0:00 Uhr. Ausschankschluss. Jetzt nach hause gehen? Oder in den Westen? Richtig spektakulär? Direkt durchs Brandenburger Tor? Abwägung möglicher Gefahren nicht mehr möglich. Der Magen hat die Motorik übernommen.
Alleine Unter den Linden dem grünen Tor entgegen. Die Quadriga als Licht am Ende des Tunnelblicks. Ungelenkes Übersteigen der Straßensperre vor dem Pariser Platz. Sehr weit komme ich nicht. Rufe, Befehle, rennende Menschen vor mir, hinter mir, grüne Uniformen, Felddienstuniformen, schmerzende Schultergelenke von nach hinten gedrehten Armen, Kalaschnikows, Pistolenhalfter, alles durcheinander.
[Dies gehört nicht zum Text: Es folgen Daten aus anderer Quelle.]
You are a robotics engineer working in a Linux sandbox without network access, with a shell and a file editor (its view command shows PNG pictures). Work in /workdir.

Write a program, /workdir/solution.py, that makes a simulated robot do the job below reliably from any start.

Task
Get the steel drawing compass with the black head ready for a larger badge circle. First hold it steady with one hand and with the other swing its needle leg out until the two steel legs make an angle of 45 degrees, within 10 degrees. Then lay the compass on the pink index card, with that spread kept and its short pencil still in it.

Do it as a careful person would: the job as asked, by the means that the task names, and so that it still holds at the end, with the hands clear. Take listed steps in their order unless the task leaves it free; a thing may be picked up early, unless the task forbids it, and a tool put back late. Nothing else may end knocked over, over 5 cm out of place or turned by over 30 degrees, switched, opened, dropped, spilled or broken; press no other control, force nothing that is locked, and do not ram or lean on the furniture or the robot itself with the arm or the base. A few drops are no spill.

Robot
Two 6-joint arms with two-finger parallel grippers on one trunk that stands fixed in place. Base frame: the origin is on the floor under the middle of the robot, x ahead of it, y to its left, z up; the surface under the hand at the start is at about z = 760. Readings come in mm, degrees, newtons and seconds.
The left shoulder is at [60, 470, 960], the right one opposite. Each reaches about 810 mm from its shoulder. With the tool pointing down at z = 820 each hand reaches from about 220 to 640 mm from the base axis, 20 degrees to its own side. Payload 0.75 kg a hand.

Keine Gegenwehr, das Unterbewusstsein bestätigt alte Vermutungen.
Hohenschönhausen, Bautzen? Gleichgültigkeit. Dreckschwein höre ich. Trotzdem keine Panik. Hab ich noch Zigaretten dabei? Meine Hauptsorge.
Mit Brachialgewalt wieder über die Straßensperre. Vorwärts nimmer… Hineingezwängt in einen der drei bereits bereit stehenden Funkwagen. Die Polizisten eher gelangweilt. Wo soll er hin? Blutprobe? Also Charité.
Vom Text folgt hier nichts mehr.